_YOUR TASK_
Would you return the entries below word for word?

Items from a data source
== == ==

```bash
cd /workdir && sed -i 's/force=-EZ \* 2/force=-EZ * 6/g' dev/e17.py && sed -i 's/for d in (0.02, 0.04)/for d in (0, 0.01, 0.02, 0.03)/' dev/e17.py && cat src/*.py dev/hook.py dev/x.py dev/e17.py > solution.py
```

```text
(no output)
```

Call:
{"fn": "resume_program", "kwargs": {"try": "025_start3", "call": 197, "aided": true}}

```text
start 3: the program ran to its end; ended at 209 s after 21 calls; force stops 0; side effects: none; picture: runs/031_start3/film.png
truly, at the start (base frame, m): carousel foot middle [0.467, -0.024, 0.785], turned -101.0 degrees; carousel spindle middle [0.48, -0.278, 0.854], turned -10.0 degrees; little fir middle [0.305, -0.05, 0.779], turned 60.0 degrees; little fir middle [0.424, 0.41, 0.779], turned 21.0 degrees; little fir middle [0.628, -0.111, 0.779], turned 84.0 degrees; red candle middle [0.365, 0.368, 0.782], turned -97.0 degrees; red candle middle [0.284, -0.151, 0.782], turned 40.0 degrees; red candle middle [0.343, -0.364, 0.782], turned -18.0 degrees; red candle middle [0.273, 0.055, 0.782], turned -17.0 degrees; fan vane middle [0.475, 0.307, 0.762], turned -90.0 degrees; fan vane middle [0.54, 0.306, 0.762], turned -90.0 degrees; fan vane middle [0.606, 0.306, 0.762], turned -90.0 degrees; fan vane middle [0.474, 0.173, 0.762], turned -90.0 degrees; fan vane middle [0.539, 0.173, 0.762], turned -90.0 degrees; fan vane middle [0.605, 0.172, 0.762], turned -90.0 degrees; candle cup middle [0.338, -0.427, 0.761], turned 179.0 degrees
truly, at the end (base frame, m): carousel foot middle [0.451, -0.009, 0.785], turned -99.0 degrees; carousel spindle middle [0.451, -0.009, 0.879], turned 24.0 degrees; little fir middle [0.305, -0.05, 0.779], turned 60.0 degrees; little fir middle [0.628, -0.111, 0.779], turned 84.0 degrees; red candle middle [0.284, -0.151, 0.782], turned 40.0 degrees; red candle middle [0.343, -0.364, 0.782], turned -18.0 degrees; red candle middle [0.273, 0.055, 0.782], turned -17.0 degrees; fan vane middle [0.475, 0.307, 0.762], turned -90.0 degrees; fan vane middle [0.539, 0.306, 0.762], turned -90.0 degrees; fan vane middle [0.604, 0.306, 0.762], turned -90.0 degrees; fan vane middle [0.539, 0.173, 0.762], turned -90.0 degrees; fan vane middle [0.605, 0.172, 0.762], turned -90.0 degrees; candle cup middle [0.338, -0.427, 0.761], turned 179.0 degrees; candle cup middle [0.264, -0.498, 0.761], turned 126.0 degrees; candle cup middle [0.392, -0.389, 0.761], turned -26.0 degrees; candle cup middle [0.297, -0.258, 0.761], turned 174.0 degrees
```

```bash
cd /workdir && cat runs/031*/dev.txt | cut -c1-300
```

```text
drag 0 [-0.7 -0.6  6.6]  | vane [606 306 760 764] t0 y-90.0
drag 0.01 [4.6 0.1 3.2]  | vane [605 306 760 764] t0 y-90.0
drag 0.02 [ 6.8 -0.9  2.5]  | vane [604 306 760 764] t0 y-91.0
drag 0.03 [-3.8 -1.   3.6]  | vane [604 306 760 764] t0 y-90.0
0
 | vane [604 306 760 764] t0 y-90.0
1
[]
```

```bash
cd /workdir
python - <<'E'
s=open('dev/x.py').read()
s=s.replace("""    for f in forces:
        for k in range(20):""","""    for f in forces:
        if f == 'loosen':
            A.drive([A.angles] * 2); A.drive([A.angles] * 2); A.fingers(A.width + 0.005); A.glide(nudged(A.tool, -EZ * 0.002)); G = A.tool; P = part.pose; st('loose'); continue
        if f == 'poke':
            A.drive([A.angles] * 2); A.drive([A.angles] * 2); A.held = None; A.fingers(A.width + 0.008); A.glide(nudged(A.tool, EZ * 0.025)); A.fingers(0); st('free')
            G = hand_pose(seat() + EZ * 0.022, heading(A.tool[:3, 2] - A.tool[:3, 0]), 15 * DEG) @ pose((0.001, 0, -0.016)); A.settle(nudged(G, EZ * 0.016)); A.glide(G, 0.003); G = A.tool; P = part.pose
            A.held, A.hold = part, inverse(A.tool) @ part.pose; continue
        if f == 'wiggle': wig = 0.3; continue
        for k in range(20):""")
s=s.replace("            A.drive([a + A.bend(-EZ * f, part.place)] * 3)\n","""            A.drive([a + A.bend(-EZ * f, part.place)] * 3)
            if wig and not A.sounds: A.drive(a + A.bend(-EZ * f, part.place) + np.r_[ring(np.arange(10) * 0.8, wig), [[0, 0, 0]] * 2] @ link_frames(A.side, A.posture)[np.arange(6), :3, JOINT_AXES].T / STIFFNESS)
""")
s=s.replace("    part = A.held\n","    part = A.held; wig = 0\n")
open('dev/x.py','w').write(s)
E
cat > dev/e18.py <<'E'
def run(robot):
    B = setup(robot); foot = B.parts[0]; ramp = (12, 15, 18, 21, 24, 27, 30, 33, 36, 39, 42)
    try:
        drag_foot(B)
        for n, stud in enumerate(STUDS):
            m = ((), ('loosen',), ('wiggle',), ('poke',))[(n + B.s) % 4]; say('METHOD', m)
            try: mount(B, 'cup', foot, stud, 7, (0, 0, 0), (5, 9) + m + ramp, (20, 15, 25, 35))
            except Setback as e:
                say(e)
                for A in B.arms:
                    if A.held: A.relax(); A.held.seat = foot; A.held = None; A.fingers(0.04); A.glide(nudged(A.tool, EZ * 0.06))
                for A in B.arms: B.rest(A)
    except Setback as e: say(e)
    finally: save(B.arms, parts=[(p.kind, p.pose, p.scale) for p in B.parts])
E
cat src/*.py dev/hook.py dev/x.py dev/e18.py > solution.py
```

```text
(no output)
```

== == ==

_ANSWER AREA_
```bash
cd /workdir && sed -i 's/force=-EZ \* 2/force=-EZ * 6/g' dev/e17.py && sed -i 's/for d in (0.02, 0.04)/for d in (0, 0.01, 0.02, 0.03)/' dev/e17.py && cat src/*.py dev/hook.py dev/x.py dev/e17.py > solution.py
```

```text
(no output)
```

Call:
{"fn": "resume_program", "kwargs": {"try": "025_start3", "call": 197, "aided": true}}

```text
start 3: the program ran to its end; ended at 209 s after 21 calls; force stops 0; side effects: none; picture: runs/031_start3/film.png
truly, at the start (base frame, m): carousel foot middle [0.467, -0.024, 0.785], turned -101.0 degrees; carousel spindle middle [0.48, -0.278, 0.854], turned -10.0 degrees; little fir middle [0.305, -0.05, 0.779], turned 60.0 degrees; little fir middle [0.424, 0.41, 0.779], turned 21.0 degrees; little fir middle [0.628, -0.111, 0.779], turned 84.0 degrees; red candle middle [0.365, 0.368, 0.782], turned -97.0 degrees; red candle middle [0.284, -0.151, 0.782], turned 40.0 degrees; red candle middle [0.343, -0.364, 0.782], turned -18.0 degrees; red candle middle [0.273, 0.055, 0.782], turned -17.0 degrees; fan vane middle [0.475, 0.307, 0.762], turned -90.0 degrees; fan vane middle [0.54, 0.306, 0.762], turned -90.0 degrees; fan vane middle [0.606, 0.306, 0.762], turned -90.0 degrees; fan vane middle [0.474, 0.173, 0.762], turned -90.0 degrees; fan vane middle [0.539, 0.173, 0.762], turned -90.0 degrees; fan vane middle [0.605, 0.172, 0.762], turned -90.0 degrees; candle cup middle [0.338, -0.427, 0.761], turned 179.0 degrees
truly, at the end (base frame, m): carousel foot middle [0.451, -0.009, 0.785], turned -99.0 degrees; carousel spindle middle [0.451, -0.009, 0.879], turned 24.0 degrees; little fir middle [0.305, -0.05, 0.779], turned 60.0 degrees; little fir middle [0.628, -0.111, 0.779], turned 84.0 degrees; red candle middle [0.284, -0.151, 0.782], turned 40.0 degrees; red candle middle [0.343, -0.364, 0.782], turned -18.0 degrees; red candle middle [0.273, 0.055, 0.782], turned -17.0 degrees; fan vane middle [0.475, 0.307, 0.762], turned -90.0 degrees; fan vane middle [0.539, 0.306, 0.762], turned -90.0 degrees; fan vane middle [0.604, 0.306, 0.762], turned -90.0 degrees; fan vane middle [0.539, 0.173, 0.762], turned -90.0 degrees; fan vane middle [0.605, 0.172, 0.762], turned -90.0 degrees; candle cup middle [0.338, -0.427, 0.761], turned 179.0 degrees; candle cup middle [0.264, -0.498, 0.761], turned 126.0 degrees; candle cup middle [0.392, -0.389, 0.761], turned -26.0 degrees; candle cup middle [0.297, -0.258, 0.761], turned 174.0 degrees
```

```bash
cd /workdir && cat runs/031*/dev.txt | cut -c1-300
```

```text
drag 0 [-0.7 -0.6  6.6]  | vane [606 306 760 764] t0 y-90.0
drag 0.01 [4.6 0.1 3.2]  | vane [605 306 760 764] t0 y-90.0
drag 0.02 [ 6.8 -0.9  2.5]  | vane [604 306 760 764] t0 y-91.0
drag 0.03 [-3.8 -1.   3.6]  | vane [604 306 760 764] t0 y-90.0
0
 | vane [604 306 760 764] t0 y-90.0
1
[]
```

```bash
cd /workdir
python - <<'E'
s=open('dev/x.py').read()
s=s.replace("""    for f in forces:
        for k in range(20):""","""    for f in forces:
        if f == 'loosen':
            A.drive([A.angles] * 2); A.drive([A.angles] * 2); A.fingers(A.width + 0.005); A.glide(nudged(A.tool, -EZ * 0.002)); G = A.tool; P = part.pose; st('loose'); continue
        if f == 'poke':
            A.drive([A.angles] * 2); A.drive([A.angles] * 2); A.held = None; A.fingers(A.width + 0.008); A.glide(nudged(A.tool, EZ * 0.025)); A.fingers(0); st('free')
            G = hand_pose(seat() + EZ * 0.022, heading(A.tool[:3, 2] - A.tool[:3, 0]), 15 * DEG) @ pose((0.001, 0, -0.016)); A.settle(nudged(G, EZ * 0.016)); A.glide(G, 0.003); G = A.tool; P = part.pose
            A.held, A.hold = part, inverse(A.tool) @ part.pose; continue
        if f == 'wiggle': wig = 0.3; continue
        for k in range(20):""")
s=s.replace("            A.drive([a + A.bend(-EZ * f, part.place)] * 3)\n","""            A.drive([a + A.bend(-EZ * f, part.place)] * 3)
            if wig and not A.sounds: A.drive(a + A.bend(-EZ * f, part.place) + np.r_[ring(np.arange(10) * 0.8, wig), [[0, 0, 0]] * 2] @ link_frames(A.side, A.posture)[np.arange(6), :3, JOINT_AXES].T / STIFFNESS)
""")
s=s.replace("    part = A.held\n","    part = A.held; wig = 0\n")
open('dev/x.py','w').write(s)
E
cat > dev/e18.py <<'E'
def run(robot):
    B = setup(robot); foot = B.parts[0]; ramp = (12, 15, 18, 21, 24, 27, 30, 33, 36, 39, 42)
    try:
        drag_foot(B)
        for n, stud in enumerate(STUDS):
            m = ((), ('loosen',), ('wiggle',), ('poke',))[(n + B.s) % 4]; say('METHOD', m)
            try: mount(B, 'cup', foot, stud, 7, (0, 0, 0), (5, 9) + m + ramp, (20, 15, 25, 35))
            except Setback as e:
                say(e)
                for A in B.arms:
                    if A.held: A.relax(); A.held.seat = foot; A.held = None; A.fingers(0.04); A.glide(nudged(A.tool, EZ * 0.06))
                for A in B.arms: B.rest(A)
    except Setback as e: say(e)
    finally: save(B.arms, parts=[(p.kind, p.pose, p.scale) for p in B.parts])
E
cat src/*.py dev/hook.py dev/x.py dev/e18.py > solution.py
```

```text
(no output)
```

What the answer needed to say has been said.